NEW YORK -- Is the bloom off the rose, or has QVC simply run into a pothole on the electronic superhighway?

QVC, the billion dollar-plus leader in home shopping, was viewed only recently as a lucrative profit center, with vast growth potential.

In the last few months, however, the company has taken a big hit on the bottom line from its failed takeover attempt of Paramount Communications and, in the midst of several ambitious startups -- and increased competition -- has lost considerable ground in the financial community.

Last August, when the future of interactive marketing seemed rife with promise, and QVC boss Barry Diller's reputation for creativity and leadership was dazzling Wall Street, QVC's shares were trading at 73.

Since then, the stock has taken a nose dive. On Monday, the stock closed at 31 1/2, unchanged in over-the-counter trading.

"There was a belief a year ago that Barry Diller could walk on water," one industry analyst said. "The market is now saying he can't swim."
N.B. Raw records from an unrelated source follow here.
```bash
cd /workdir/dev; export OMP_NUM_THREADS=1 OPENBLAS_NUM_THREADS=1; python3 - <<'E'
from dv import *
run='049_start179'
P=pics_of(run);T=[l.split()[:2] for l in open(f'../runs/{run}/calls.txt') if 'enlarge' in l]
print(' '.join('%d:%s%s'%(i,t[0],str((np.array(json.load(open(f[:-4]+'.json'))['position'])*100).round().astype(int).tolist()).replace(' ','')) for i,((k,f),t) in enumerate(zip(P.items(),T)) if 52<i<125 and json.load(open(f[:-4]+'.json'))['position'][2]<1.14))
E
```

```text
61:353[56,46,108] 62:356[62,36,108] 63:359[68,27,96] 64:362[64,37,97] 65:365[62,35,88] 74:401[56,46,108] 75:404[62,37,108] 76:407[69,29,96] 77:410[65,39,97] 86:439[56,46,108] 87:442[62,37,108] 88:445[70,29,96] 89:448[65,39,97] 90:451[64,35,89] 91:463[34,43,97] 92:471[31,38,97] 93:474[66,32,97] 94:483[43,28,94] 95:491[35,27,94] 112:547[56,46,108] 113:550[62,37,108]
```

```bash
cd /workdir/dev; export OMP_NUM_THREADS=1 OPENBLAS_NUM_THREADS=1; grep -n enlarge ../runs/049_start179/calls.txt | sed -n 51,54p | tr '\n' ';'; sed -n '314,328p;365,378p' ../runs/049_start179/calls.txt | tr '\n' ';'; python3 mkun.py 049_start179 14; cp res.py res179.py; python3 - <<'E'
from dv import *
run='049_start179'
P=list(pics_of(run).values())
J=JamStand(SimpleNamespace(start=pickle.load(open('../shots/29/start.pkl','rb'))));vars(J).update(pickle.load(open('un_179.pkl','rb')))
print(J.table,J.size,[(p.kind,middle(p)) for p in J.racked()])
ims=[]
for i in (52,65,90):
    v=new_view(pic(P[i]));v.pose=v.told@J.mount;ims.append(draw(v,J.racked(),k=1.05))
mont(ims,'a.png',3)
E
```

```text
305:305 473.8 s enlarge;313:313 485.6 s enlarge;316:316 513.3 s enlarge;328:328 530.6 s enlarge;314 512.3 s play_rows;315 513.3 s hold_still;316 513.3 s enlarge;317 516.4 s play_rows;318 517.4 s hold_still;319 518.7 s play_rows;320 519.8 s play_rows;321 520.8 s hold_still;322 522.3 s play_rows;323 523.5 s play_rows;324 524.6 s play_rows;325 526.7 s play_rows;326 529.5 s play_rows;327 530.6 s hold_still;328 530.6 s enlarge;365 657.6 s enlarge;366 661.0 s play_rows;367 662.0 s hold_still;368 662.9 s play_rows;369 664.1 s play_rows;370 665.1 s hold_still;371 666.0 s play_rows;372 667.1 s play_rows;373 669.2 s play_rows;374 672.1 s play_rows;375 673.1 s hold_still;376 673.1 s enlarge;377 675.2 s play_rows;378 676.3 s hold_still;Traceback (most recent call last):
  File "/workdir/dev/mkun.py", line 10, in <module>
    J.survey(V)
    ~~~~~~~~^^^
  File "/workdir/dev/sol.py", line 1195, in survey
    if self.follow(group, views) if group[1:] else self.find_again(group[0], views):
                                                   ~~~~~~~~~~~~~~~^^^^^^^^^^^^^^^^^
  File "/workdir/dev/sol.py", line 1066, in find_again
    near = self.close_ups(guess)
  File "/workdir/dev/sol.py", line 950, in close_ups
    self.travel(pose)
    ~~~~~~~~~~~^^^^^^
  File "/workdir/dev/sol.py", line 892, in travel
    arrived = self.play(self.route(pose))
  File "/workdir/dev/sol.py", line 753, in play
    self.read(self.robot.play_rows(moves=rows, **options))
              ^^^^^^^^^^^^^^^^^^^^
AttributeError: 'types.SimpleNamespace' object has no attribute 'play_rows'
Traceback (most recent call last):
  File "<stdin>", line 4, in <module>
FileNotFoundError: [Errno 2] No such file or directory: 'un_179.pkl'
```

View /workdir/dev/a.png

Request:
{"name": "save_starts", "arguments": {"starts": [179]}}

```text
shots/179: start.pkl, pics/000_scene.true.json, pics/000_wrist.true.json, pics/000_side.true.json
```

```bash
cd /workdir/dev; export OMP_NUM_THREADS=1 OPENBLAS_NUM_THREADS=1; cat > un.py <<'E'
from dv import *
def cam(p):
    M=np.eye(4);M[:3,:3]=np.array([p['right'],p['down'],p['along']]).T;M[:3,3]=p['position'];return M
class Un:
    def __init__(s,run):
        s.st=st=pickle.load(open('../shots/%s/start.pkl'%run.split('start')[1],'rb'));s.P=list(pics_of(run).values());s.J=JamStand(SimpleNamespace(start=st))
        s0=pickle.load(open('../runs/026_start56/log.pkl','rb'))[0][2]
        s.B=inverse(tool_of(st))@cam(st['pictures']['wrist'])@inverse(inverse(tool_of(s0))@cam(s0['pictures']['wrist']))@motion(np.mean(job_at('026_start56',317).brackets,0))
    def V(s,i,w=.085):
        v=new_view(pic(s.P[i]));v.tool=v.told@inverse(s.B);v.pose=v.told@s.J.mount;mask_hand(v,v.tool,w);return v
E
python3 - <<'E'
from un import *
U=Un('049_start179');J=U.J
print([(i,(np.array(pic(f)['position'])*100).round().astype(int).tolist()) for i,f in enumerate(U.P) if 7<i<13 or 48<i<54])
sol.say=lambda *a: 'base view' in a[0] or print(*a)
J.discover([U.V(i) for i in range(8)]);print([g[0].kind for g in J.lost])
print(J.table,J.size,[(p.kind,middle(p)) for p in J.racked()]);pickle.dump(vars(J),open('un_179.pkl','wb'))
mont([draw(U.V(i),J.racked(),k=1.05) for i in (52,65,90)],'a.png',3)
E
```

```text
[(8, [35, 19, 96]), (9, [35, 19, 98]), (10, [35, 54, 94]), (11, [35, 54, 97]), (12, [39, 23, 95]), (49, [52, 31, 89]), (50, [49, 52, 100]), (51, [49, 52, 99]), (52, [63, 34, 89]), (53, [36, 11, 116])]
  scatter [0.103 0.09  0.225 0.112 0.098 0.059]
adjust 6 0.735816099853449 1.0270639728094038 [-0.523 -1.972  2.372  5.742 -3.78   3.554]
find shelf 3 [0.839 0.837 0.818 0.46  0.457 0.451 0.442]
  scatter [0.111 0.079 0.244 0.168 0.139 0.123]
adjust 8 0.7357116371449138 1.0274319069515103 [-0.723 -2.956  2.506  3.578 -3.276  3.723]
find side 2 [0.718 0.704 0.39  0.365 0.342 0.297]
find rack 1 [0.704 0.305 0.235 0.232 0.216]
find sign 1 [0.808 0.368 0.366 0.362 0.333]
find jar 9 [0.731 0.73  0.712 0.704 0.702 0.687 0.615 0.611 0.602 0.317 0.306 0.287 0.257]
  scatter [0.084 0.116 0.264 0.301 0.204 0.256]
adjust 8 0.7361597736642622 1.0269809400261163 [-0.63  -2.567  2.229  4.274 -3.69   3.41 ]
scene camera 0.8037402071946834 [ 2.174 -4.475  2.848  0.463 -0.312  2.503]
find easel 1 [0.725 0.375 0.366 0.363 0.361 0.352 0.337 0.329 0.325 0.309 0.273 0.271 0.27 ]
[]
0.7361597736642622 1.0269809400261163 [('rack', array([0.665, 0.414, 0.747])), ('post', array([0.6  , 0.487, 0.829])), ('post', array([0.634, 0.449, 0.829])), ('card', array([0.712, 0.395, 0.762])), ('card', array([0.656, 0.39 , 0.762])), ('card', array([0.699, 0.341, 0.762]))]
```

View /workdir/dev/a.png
Last week, QVC reported that first-quarter earnings dropped 31.5 percent. Net income in the previous quarter was off sharply after an $18.8 million after-tax charge to cover the company's failed pursuit of Paramount.

QVC said its profit margins were hurt by higher gold prices that depressed markups on the jewelry products it sells. Jewelry is a key category, accounting for about 40 percent of the company's overall sales.

The lower margins also reflected strong sales of QVC's promotional Today's Special Value items, which run about 8 to 10 percent below QVC's normal prices, the company said. These items accounted for 20 percent of sales versus 16 percent a year earlier, QVC said.

Is this the classic retail dilemma of shoppers hanging back, waiting for markdowns?

No, says William Costello, executive vice president and chief financial officer of QVC.

"We're very competitive on all our prices already," he said. "What we don't know is whether it was the strength of the TSV itself or that the rest of the mix was weaker last year."

Wall Street analysts point to a number of reasons for the stock's decline, including the general state of the stock market, which has only lately begun to rebound.